After declining every month since February, the forward-looking metric of pending home sales saw a slight uptick in June, rising a fractional 0.3% as markets appear to be rebalancing around higher interest rates and minimal price appreciation.
Though the increase was small, the timing—right in the dog days of summer—is sparking some hope that real estate could begin climbing back to a normal or even boom market in the near future.
“The recovery has not taken place, but the housing recession is over,” said National Association of REALTORS® (NAR) Chief Economist Dr. Lawrence Yun in a statement. “The presence of multiple offers implies that housing demand is not being satisfied due to lack of supply. Homebuilders are ramping up production and hiring workers.”

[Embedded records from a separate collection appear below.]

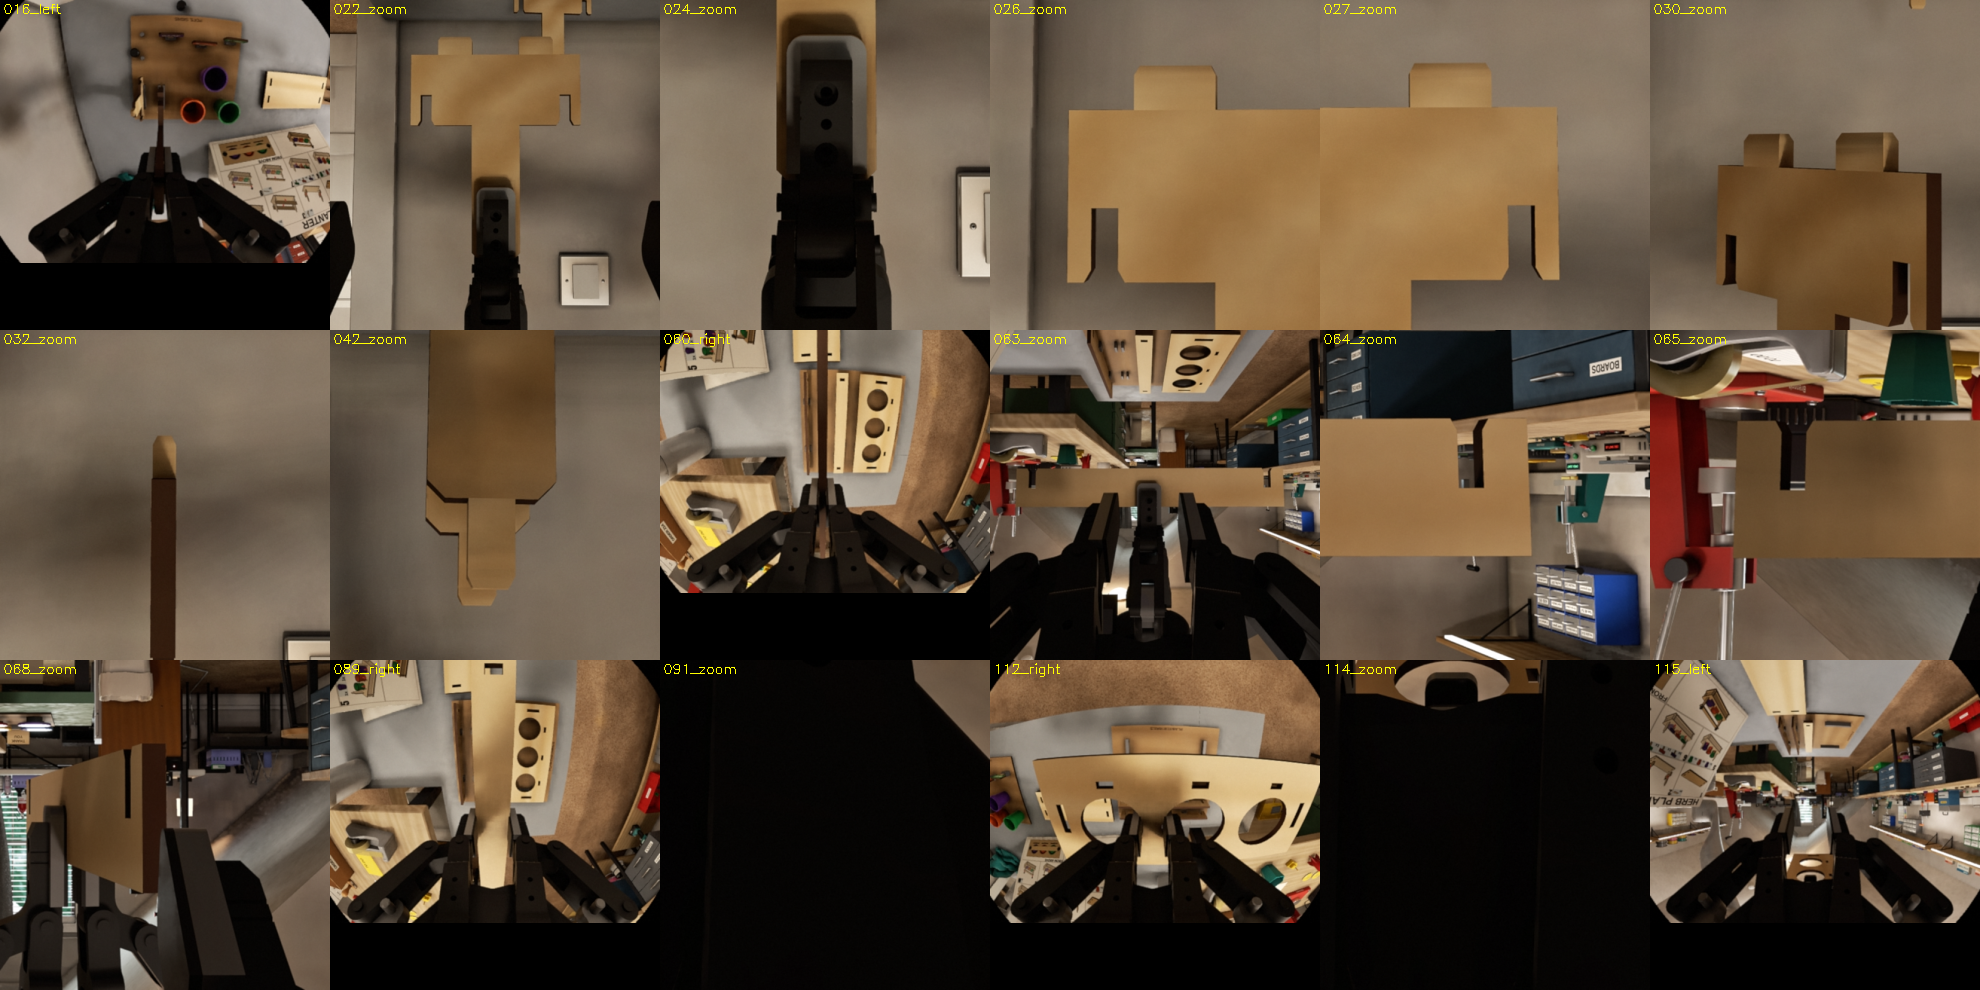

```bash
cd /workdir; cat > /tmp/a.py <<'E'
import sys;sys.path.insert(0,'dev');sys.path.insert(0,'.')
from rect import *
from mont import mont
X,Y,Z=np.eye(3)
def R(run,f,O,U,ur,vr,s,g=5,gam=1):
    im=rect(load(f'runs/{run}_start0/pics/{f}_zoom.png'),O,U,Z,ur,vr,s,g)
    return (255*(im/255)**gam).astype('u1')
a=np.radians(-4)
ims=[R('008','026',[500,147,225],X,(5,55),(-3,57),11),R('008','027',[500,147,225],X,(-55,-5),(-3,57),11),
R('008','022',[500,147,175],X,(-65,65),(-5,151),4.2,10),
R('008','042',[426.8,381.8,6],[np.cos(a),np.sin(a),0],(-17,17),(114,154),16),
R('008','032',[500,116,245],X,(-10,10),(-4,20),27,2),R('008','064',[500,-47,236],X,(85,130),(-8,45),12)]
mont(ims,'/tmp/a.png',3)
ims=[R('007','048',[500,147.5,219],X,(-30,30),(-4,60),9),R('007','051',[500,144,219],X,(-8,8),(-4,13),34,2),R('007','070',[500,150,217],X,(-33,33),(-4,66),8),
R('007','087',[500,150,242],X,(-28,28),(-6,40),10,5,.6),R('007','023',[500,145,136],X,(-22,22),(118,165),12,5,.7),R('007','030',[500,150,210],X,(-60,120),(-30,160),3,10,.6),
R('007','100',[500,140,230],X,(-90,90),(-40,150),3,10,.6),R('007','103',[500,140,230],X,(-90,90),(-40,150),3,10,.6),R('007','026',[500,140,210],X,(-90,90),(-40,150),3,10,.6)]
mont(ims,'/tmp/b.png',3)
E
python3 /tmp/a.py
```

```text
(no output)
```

The latest data from NAR was still decidedly mixed, with declines in two of four census regions. But with hopes that the Federal Reserve will hold rates steady after a 25-basis point hike this month, and at least some positive indicators from homebuilders, there are some reasons to expect a market on the upswing for the second half of 2023.
“With consumer price inflation calming close to the Federal Reserve’s desired conditions, mortgage rates look to have topped out,” Yun added. “Given the ongoing job additions, any meaningful decline in mortgage rates could lead to a rush of buyers later in the year and into the next.”
Even a small rebound in pending sales is especially positive at this time of year, according to Bright MLS Chief Economist Dr. Lisa Sturtevant, because activity normally would taper off before the start of a new school year.
“Traditionally, the housing market slows a bit during the summer largely because the end of the school year and summer vacations take prospective homebuyers out of the market,” she explained. “Overall pending sales activity is still significantly below last year’s levels, as constrained inventory, higher mortgage rates and summer travel suppressed buyer activity.”
But with home sales still far below pre-pandemic levels, there is still a long way to go, with NAR predicting 4.38 million existing homes selling in 2023—a 12.9% decrease from last year, and far below the 2019 mark of 5.34 million. Yun said that a significant turnaround will largely hinge on inventory.
“It is critical to expand supply as much as possible to widen access to home buying for more Americans,” he said. “Home prices will be influenced by how much inventory is brought to market. Increased homebuilding will tame price growth, while limited construction will lead to home price appreciation outpacing income growth.”
And again, there is some positive movement on this front in terms of new construction starts and new-home sales—even though these make up only a small portion of overall transactions. NAR is predicting a 12.3% increase in new-home sales this year after construction data surprised economists back in June, with new home prices shrinking to meet affordability needs.
The imbalance between supply and demand (which remains almost as intense as during the pandemic) has also propped up prices, as NAR predicted that existing home prices would remain essentially flat before a marginal upswing (2.6%) next year.
Mortgage rates, which are also depressing inventory as existing homeowners cling to their locked-in low rates, will shrink somewhat this year, according to NAR, but will not reach earlier predictions of under 6%.
As has been the case through much of the housing correction, pending sales data showed an uneven recovery across the country. The Northeast and Midwest saw moderate increases from the previous month, 0.6% and 4.3%, respectively. The South and West both ticked down, with the South falling 1.4% and the West by a flat 1%.